On 09/07/17 15:28, Alex Rousskov wrote:
On 06/10/2017 06:27 AM, Amos Jeffries wrote:

Yes this is far from complete, and intentionally much smaller that
the previous patch.

I believe this patch is a huge step in the right direction. It has one
serious flaw (namespace misuse), but I hope that can be addressed
without too much controversy. The details are further below.


On 27/04/17 05:24, Alex Rousskov wrote:
Needless to say, I would be happy if we can come up with better
definitions or even better concepts. The above is a starting point.

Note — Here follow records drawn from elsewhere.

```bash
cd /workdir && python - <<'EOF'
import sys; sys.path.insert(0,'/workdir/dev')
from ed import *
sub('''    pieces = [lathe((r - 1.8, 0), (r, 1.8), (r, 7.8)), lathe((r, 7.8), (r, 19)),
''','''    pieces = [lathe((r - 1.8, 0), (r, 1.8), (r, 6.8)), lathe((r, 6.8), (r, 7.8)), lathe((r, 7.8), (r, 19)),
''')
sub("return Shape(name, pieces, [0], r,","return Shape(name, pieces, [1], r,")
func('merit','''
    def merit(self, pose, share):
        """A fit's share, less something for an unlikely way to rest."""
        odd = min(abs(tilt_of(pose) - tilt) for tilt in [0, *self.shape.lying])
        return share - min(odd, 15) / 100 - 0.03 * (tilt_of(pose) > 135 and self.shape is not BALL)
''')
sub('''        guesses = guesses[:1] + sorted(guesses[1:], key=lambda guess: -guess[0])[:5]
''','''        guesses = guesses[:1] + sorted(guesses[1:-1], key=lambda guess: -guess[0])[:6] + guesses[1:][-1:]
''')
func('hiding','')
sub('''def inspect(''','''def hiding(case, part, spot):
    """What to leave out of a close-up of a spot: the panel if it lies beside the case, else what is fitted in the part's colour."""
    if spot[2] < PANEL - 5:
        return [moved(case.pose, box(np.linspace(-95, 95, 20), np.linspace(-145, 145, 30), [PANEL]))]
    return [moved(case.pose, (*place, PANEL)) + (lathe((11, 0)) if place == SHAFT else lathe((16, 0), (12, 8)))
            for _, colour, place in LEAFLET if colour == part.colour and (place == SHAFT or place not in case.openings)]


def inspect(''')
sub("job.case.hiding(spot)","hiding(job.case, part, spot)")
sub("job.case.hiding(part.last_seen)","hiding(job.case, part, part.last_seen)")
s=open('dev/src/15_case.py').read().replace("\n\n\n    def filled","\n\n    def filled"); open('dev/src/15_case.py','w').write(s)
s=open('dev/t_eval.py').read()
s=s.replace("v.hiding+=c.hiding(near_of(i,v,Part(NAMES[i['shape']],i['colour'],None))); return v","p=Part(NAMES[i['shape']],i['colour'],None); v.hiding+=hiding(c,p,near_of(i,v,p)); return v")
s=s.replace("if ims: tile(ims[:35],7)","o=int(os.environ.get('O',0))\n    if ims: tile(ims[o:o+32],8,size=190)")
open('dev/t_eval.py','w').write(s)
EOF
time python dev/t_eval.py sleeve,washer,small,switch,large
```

I do not think it is up to us to define these things. So I have taken a
much longer reading of all the RFCs since SSLv3.0 through to current
TLS/1.3 and isolated what are the authoritative definitions AFAICT.

For the record, I am happy to adopt any "authoritative" definitions that
suite Squid specifics well, but, IMO, it is up to _us_ to decide
suitability and, if necessary, to define and/or clarify things within
Squid context. Quoting RFCs is often useful, but it is not a panacea for
any problem, including the terminology problem.

For example, a TLS Connection exists, as a concept, whether any RFC
defines or not. An RFC may not need that definition, may assume that
every reader already understands that concept, or may just be sloppy. We
should reuse what we can and fill the gaps with our own definitions as
needed.


* moves the pieces that are doing what is defined as solely TLS
Connection things to security/TlsConnection.* files.

Please do not misinterpret the namespace comments below as a
disagreement with the above change. Moving TLS Connection code to
security/TlsConnection.* files is fine with me.


* adds a Security::TlsConnection::Pointer type for use by code dealing
with TLS Connection logic.

This is also great.


  - SessionPointer still exists for code performing TLS Session logic.
see PeerConnector description for the distinction.

Sure, this is fine. TLS Session is a perfectly valid concept as well.


  - I have not gone through and renamed uses of SessionPointer beyond
those directly involved with the above code shuffle.

Can you give an example or two of old uses that should be fixed? Do you
plan on doing this renaming as a part of this series of patches? It
would be nice to get rid of the inconsistencies in one sweep or, if
necessary, several close-in-time changes...


class fde "ssl" member. This is a pointer to the TLS session state for the TCP connection whose FD the fd_table entry is storing.




+namespace TlsConnection {

We should not use namespaces for what is a class. Very roughly speaking:
If you can create multiple instances of X, then X is (or can be) a
class. It is not a namespace. In this context:

* I can have five "TLS connections". A "TLS connection" is (or can be) a
class.

* All TLS-related functions, classes, constants, and other interfaces
can be grouped under a single "Tls" namespace. I cannot have five TLSs.
"Tls" is (or can be) a namespace.

They might be one day. That is out of scope of this patch which concentrates solely on documenting the border between TLS connection and TLS session.


N.B. I do not suggest adding a TLS connection class now (and we already
have library-specific types that currently fulfill that role,
essentially). Using Security::ConnectionPointer is enough.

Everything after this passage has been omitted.